For the moment, thankfully, Steiglitz does not see artificial intelligence to overtake humans soon. But he claims there is no ‘analog magic’ in the brain: Neurons are simply valves—excitatory or inhibitory. The Halle Berry neuron, however, suggests otherwise. In experiments in the brains of patients undergoing open brain surgery (with consent), one monitored hippocampus neuron repeatedly fired when an image of the actress was flashed on the screen. Says co-author Christof Koch, then of Caltech, “Conventional wisdom views individual brain cells as simple switches or relays. In fact, we are finding that neurons are able to function more like a sophisticated computer.” Just think: There are over 100 billion neurons in our brain—multiple parallel processing is occurring in your brain right now as you read this page. It is not magic—this ‘machine’ constantly generates new programs in response to the environment, through sensors all over the body, including the guts, which (unconsciously) receive information via food intake. Artificial intelligence has not addressed this sentient body and the unconscious. According to Eric Kandel, the Nobel neurobiologist from Columbia university, our free will is unconscious. Do machines have an unconscious?
It is very important that this book gives the general reader a glimpse of what ultimately should concern us all. But there’s no mistaking the author’s enthusiasm for the ‘super brain’ and how we got here. The ‘why’ part in the book is less convincing: Are speed and efficiency all that matter? Technical progress, too? According to Steiglitz: ‘Computers are too useful, people are too dependent on them, and there is too much money to be made . . .’ It sounds like a habit.

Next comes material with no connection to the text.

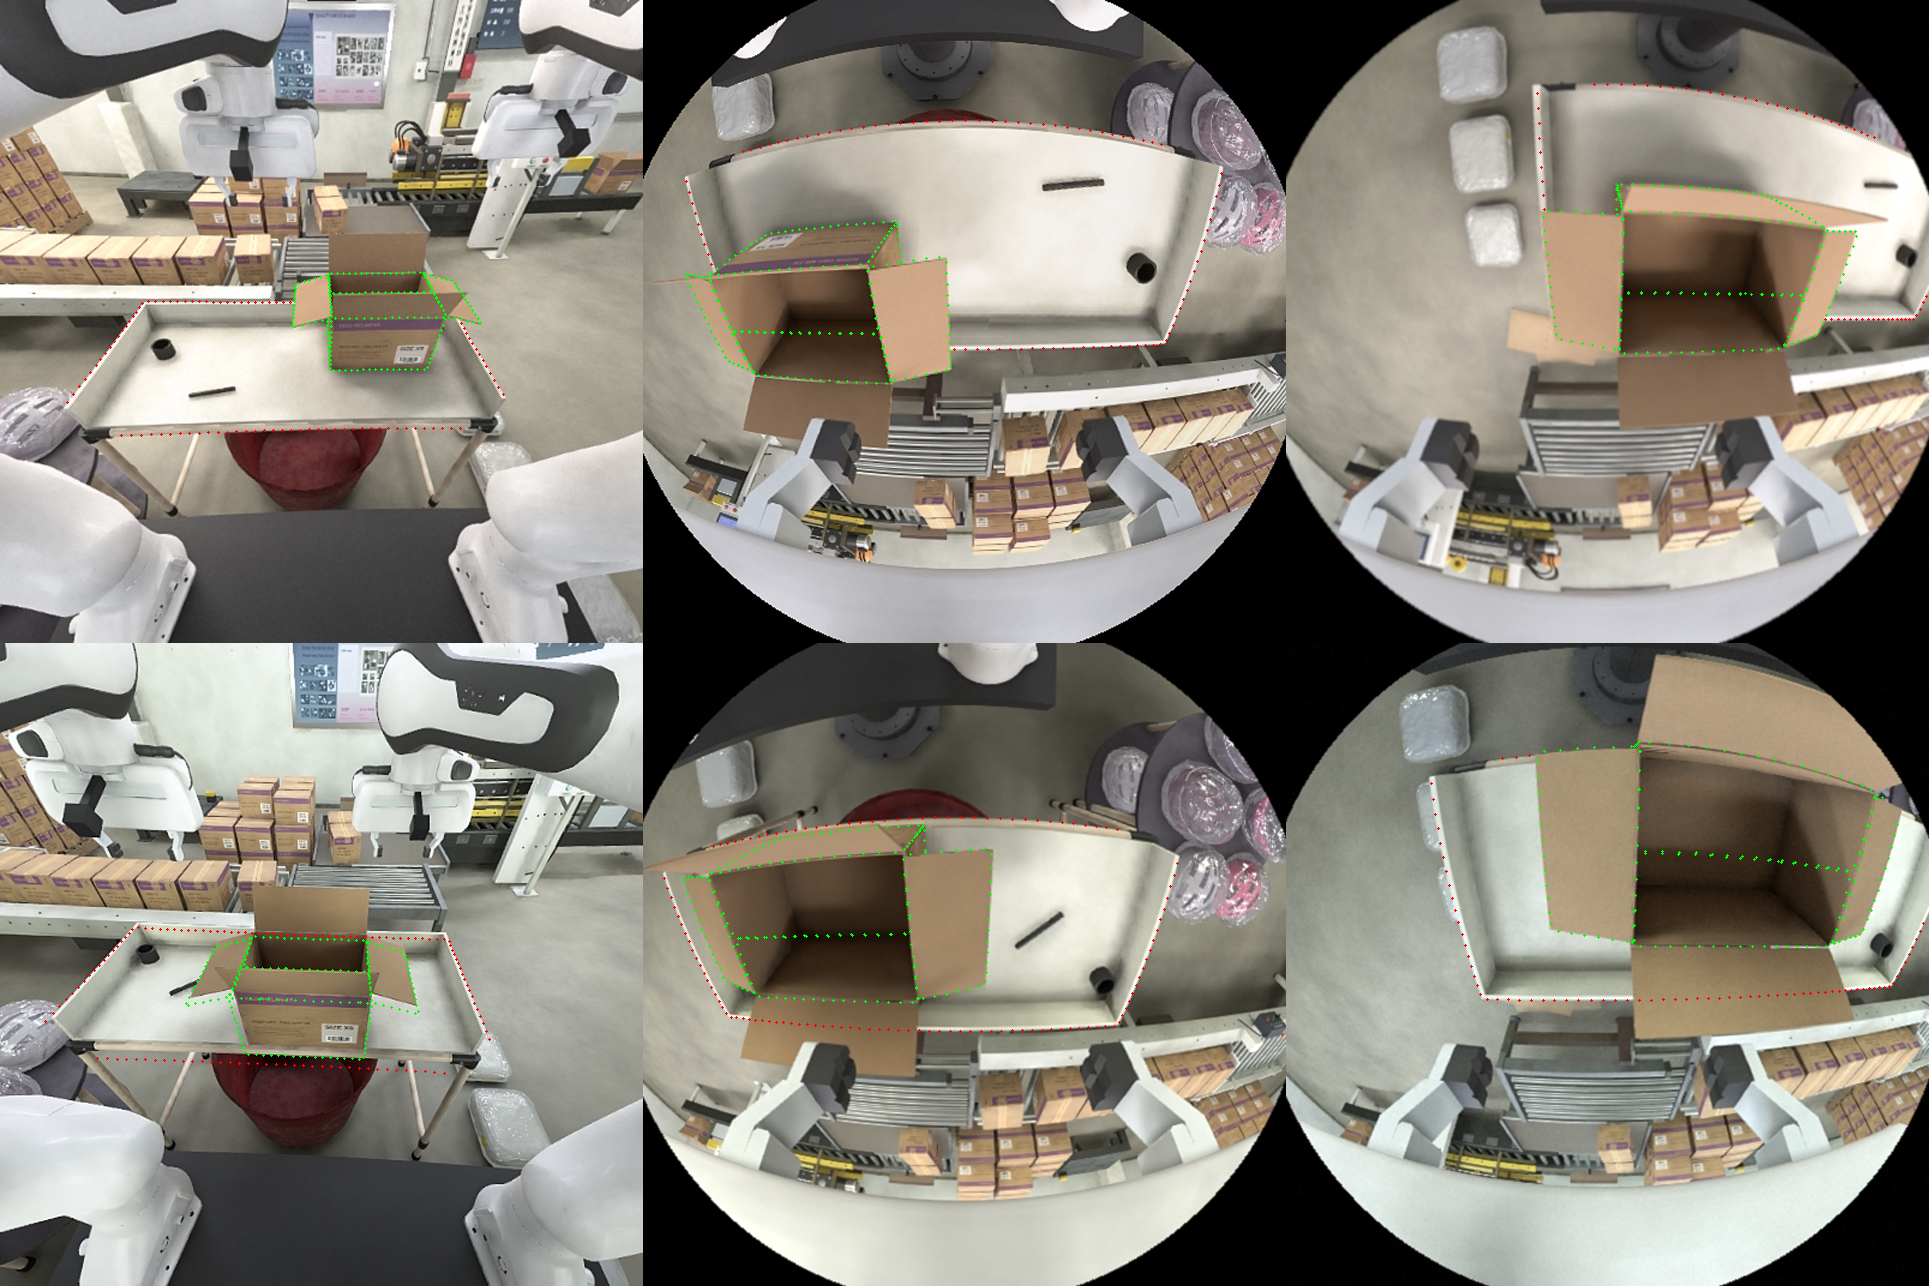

Martin Rees, physicist and cosmologist, in his book On the Future of Humanity (2019), says of DeepMind’s AlphaGo, which uses neural network learning to beat the Korean Go master Lee Sedol in 2016: “The hardware underlying AlphaGo used hundreds of kilowatts of power. In contrast, the brain of Lee Sedol…consumes about thirty watts (like a lightbulb) and can do many other things apart from play board games.”
Essentially, “successful aircraft do not flap their wings,” as Steiglitz aptly points out. But technology can be a one-track bully—should we be equally committed to educating those 7.5 billion brains on this Earth, each with its 100 billion neurons, even though they may not be as obedient?